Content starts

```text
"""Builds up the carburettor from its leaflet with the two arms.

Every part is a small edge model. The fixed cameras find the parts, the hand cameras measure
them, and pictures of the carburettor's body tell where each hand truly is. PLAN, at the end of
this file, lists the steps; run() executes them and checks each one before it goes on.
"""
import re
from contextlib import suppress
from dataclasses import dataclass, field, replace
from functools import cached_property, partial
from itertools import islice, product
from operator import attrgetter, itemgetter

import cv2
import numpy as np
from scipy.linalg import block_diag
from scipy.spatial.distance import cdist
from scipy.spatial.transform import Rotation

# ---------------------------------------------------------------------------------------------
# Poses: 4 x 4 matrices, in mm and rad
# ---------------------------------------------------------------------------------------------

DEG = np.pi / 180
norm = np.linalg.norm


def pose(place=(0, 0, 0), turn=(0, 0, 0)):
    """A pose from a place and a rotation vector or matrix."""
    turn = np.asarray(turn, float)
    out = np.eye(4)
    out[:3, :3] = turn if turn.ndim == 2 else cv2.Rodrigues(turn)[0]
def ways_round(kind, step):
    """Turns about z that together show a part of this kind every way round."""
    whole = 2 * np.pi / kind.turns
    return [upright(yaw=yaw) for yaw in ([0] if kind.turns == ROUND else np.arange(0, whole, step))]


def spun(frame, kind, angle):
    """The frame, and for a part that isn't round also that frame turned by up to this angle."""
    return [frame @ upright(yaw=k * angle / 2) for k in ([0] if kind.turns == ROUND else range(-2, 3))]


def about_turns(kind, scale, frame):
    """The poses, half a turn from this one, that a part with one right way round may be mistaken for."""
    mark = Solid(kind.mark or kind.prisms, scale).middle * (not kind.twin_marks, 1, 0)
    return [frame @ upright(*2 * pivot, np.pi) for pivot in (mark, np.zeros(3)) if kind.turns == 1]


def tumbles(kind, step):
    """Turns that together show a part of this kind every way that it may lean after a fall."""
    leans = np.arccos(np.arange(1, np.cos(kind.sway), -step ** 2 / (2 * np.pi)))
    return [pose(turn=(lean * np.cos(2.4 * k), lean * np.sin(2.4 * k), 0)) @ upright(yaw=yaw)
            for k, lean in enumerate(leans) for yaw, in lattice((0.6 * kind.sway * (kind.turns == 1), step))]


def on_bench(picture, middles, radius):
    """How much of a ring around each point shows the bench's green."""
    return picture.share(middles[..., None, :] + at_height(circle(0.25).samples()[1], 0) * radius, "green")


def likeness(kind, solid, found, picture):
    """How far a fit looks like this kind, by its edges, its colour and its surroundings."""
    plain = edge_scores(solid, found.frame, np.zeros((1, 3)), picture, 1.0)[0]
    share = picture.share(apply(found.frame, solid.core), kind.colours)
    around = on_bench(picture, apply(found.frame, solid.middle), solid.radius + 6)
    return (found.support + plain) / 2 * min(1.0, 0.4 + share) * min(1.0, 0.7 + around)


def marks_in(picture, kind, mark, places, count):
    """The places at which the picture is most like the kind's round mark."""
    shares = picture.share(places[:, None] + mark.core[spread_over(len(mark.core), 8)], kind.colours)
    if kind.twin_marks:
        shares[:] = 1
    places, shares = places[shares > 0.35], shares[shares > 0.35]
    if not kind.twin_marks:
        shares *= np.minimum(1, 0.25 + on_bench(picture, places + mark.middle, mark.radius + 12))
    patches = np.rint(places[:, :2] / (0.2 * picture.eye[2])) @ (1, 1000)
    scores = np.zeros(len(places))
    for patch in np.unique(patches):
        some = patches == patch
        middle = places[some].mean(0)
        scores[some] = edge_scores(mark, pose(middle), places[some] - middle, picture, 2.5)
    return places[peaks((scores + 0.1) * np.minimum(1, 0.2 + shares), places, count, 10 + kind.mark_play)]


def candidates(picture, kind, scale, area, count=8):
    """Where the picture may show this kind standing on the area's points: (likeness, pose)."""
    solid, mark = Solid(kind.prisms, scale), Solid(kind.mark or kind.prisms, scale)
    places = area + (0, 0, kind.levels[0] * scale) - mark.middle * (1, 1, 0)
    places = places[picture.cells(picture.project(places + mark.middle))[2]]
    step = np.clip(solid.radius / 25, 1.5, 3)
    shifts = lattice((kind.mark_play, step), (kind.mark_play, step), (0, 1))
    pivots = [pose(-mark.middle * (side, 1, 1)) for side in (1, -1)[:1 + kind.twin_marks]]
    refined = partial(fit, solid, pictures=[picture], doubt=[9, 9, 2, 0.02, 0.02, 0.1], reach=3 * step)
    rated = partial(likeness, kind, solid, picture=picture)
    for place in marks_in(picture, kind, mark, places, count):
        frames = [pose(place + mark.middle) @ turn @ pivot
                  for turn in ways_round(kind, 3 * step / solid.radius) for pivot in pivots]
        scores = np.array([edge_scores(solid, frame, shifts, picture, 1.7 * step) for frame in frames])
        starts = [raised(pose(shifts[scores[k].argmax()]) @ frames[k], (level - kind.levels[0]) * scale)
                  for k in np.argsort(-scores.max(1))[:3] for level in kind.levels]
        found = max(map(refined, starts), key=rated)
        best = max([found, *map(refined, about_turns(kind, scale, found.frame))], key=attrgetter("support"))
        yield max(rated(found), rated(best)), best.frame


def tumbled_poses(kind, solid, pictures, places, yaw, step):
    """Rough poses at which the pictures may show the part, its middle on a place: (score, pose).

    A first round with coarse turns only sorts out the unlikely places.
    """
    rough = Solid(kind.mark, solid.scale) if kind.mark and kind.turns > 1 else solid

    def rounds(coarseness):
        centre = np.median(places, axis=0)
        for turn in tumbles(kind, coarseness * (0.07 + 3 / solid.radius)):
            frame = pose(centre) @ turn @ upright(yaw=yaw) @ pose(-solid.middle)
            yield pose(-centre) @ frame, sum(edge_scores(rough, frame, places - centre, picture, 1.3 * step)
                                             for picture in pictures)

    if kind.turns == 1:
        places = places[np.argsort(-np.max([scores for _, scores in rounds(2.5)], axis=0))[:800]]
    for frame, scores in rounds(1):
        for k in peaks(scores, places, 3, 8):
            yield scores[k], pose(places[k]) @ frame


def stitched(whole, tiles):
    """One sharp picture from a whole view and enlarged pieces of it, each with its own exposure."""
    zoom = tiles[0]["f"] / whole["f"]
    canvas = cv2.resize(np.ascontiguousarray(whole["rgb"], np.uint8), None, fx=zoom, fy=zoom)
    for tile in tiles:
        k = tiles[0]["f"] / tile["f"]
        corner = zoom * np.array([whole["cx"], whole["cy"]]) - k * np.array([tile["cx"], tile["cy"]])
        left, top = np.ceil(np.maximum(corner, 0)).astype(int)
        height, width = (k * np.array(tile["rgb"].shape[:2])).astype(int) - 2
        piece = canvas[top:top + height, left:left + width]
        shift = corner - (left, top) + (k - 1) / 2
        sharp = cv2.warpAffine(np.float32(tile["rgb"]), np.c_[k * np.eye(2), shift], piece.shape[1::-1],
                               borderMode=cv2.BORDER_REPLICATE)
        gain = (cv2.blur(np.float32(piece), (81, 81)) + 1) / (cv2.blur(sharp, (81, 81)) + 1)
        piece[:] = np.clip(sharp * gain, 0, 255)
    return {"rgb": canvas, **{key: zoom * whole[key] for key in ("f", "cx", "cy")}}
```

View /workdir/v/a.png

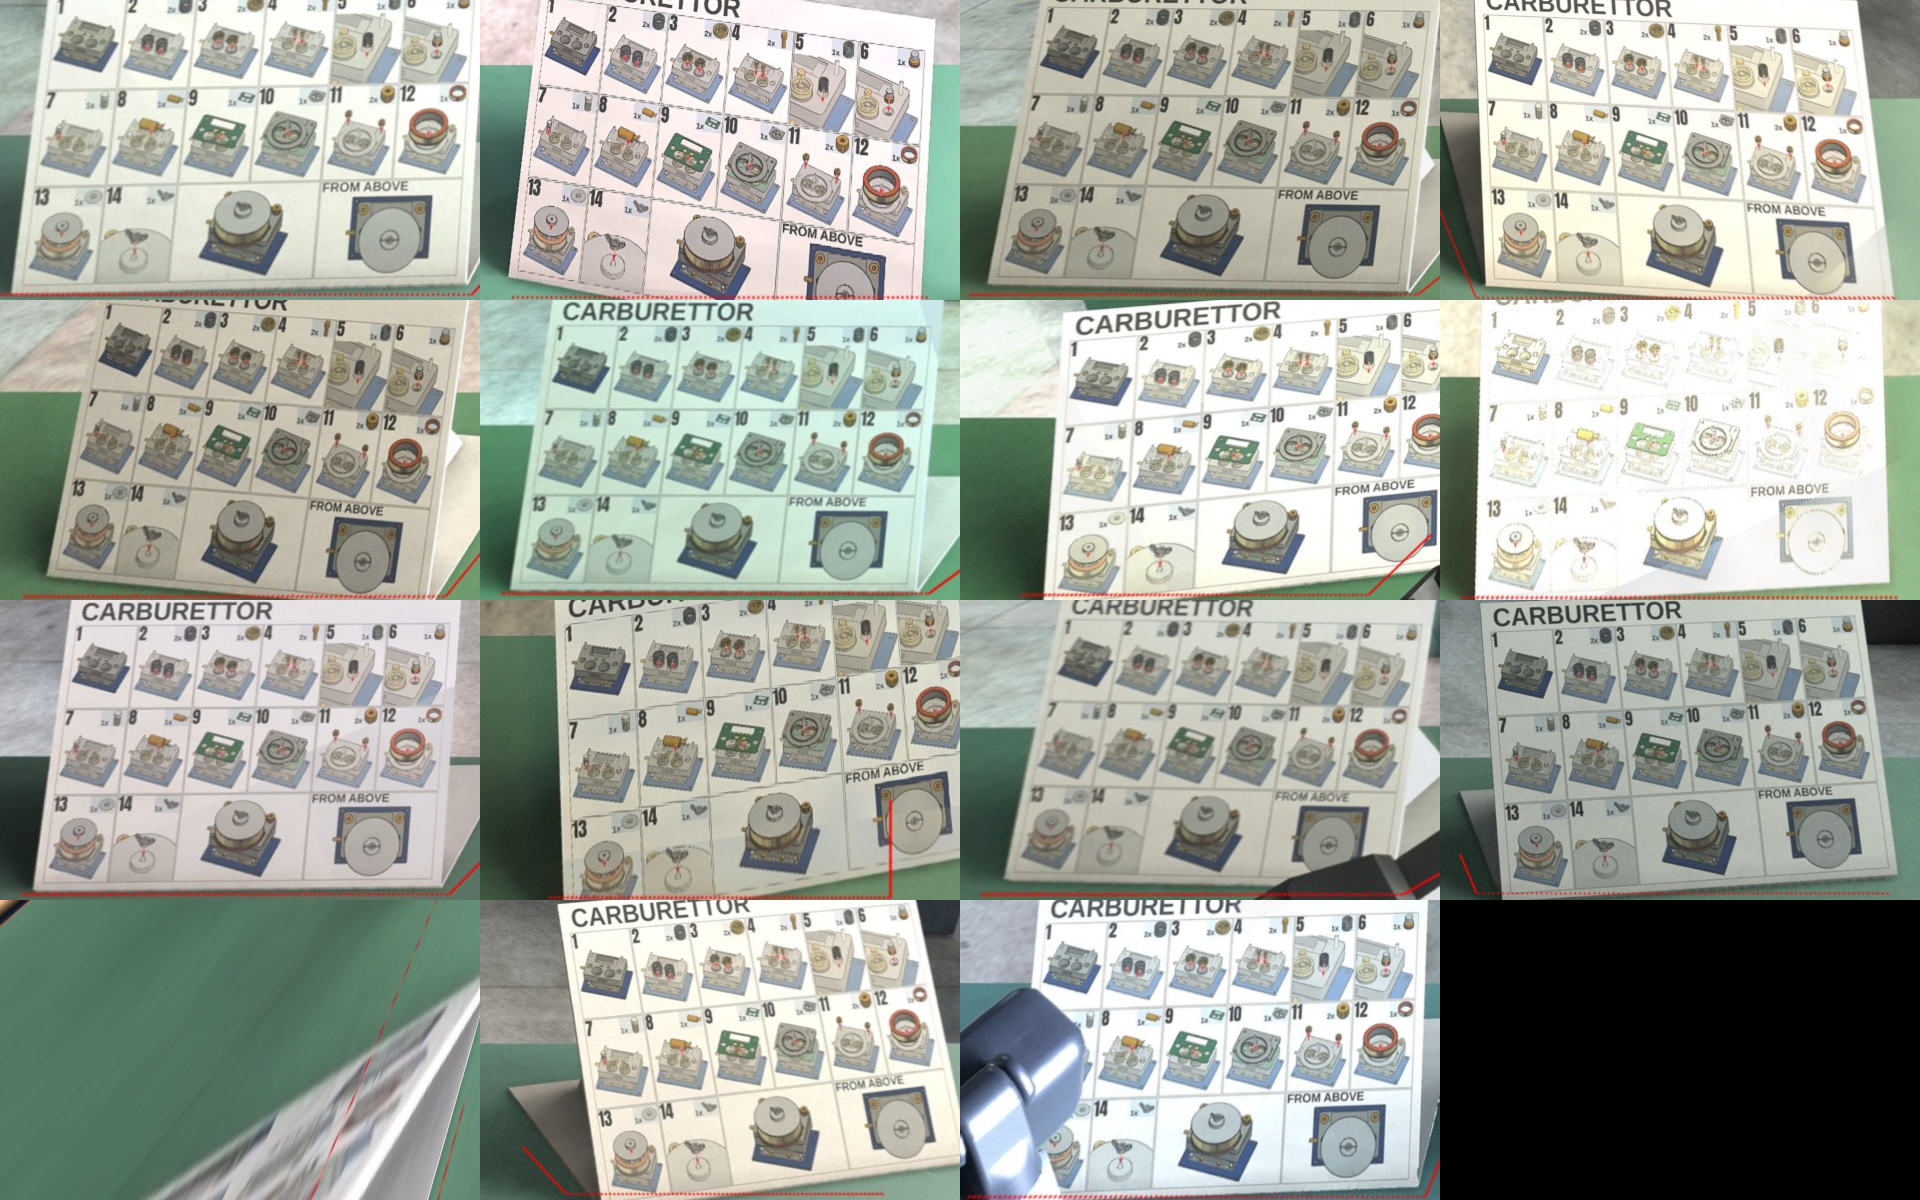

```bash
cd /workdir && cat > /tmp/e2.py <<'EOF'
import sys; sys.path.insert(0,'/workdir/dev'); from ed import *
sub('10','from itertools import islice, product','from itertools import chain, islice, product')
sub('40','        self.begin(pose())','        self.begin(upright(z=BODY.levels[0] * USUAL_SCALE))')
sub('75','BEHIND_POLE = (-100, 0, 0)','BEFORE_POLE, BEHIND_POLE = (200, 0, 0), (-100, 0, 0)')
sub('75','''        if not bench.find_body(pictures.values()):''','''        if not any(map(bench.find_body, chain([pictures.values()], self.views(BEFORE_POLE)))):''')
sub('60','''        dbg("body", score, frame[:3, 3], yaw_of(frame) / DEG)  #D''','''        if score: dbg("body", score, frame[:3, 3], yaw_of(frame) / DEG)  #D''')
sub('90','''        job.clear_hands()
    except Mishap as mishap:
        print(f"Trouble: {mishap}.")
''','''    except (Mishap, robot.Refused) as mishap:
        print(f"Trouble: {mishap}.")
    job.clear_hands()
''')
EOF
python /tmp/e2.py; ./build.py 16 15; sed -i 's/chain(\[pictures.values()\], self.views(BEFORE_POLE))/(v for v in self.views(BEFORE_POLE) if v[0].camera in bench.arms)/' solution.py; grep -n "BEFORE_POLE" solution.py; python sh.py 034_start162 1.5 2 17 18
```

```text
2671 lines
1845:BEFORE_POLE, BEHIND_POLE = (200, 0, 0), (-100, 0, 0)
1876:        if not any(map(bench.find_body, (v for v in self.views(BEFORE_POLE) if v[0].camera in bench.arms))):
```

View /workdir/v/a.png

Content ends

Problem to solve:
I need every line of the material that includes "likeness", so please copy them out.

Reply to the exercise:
def likeness(kind, solid, found, picture):
    """Where the picture may show this kind standing on the area's points: (likeness, pose)."""
    rated = partial(likeness, kind, solid, picture=picture)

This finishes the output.